Submitted to: Annual Meeting and Expo of the American Oil Chemists' Society
Publication Type: Abstract Only
Publication Acceptance Date: 4/28/1996
Publication Date: N/A
Citation: N/A

Interpretive Summary:

Technical Abstract: Supcritical fluid chromatography (SFC), utilizing pressure, density, or temperature programming, provides an accelerated analysis method for characterizing many complex lipid mixtures. Utilizing primarily nonpolar SB (Dionex) stationary phases in 50/100 micron i.d. columns, 5-25 m in length, we have separated lipid species according to their molecular weight and polarity, thereby permitting a tenative identification of the lipid solute on the basis of relative retention. Capillary SFC has been applied advantageously to monitor transesterification, glycerolysis, and hydrolysis reactions performed on common vegetable oils and naturally occurring ester and wax mixtures, allowing completion of these reactions to be ascertained.
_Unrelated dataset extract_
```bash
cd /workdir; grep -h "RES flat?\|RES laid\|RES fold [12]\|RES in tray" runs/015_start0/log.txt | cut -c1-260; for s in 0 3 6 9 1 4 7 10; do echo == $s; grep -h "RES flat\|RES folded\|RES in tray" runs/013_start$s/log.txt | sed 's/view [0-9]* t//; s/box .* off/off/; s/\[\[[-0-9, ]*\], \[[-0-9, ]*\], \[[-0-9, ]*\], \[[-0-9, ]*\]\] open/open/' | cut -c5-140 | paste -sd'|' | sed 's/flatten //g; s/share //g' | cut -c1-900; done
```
Such information can be obtained within 30 min by using rapid SFC programs and without resorting to extensive sample preparation. Capillary SFC has also proven advantageous in analyzing minor lipid constituents in food and industrial products, such as cholesterol in foods and tocopherols in vegetable oils at 1-50 mg/100 g of sample levels using an FID. This provides a suitable method for determining cholesterol and/or fat soluble vitamins, in neat or extracted samples from analytical SFE, for nutritional labeling purposes. Finally, SFC has proved a valuable diagnostic aid in confirming the effect of supercritical fluid extraction/fractionation processes on lipid-bearing substrates and extracts; e.g., the fractionation of wool grease and evening primrose oil with respect to time.